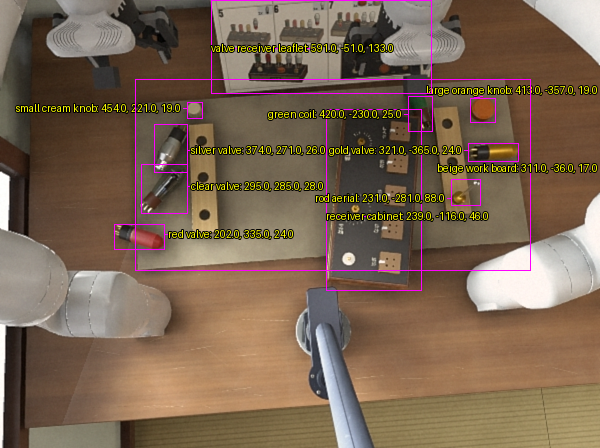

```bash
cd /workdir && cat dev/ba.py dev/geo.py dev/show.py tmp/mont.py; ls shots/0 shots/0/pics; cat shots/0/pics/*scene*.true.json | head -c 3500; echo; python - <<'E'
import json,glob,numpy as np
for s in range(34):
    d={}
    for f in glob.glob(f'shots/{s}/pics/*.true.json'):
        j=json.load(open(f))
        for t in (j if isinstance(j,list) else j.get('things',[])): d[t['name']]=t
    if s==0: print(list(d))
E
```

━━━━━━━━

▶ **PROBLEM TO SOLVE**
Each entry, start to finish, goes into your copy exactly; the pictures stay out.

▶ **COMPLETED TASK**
```bash
cd /workdir && cat dev/ba.py dev/geo.py dev/show.py tmp/mont.py; ls shots/0 shots/0/pics; cat shots/0/pics/*scene*.true.json | head -c 3500; echo; python - <<'E'
import json,glob,numpy as np
for s in range(34):
    d={}
    for f in glob.glob(f'shots/{s}/pics/*.true.json'):
        j=json.load(open(f))
        for t in (j if isinstance(j,list) else j.get('things',[])): d[t['name']]=t
    if s==0: print(list(d))
E
```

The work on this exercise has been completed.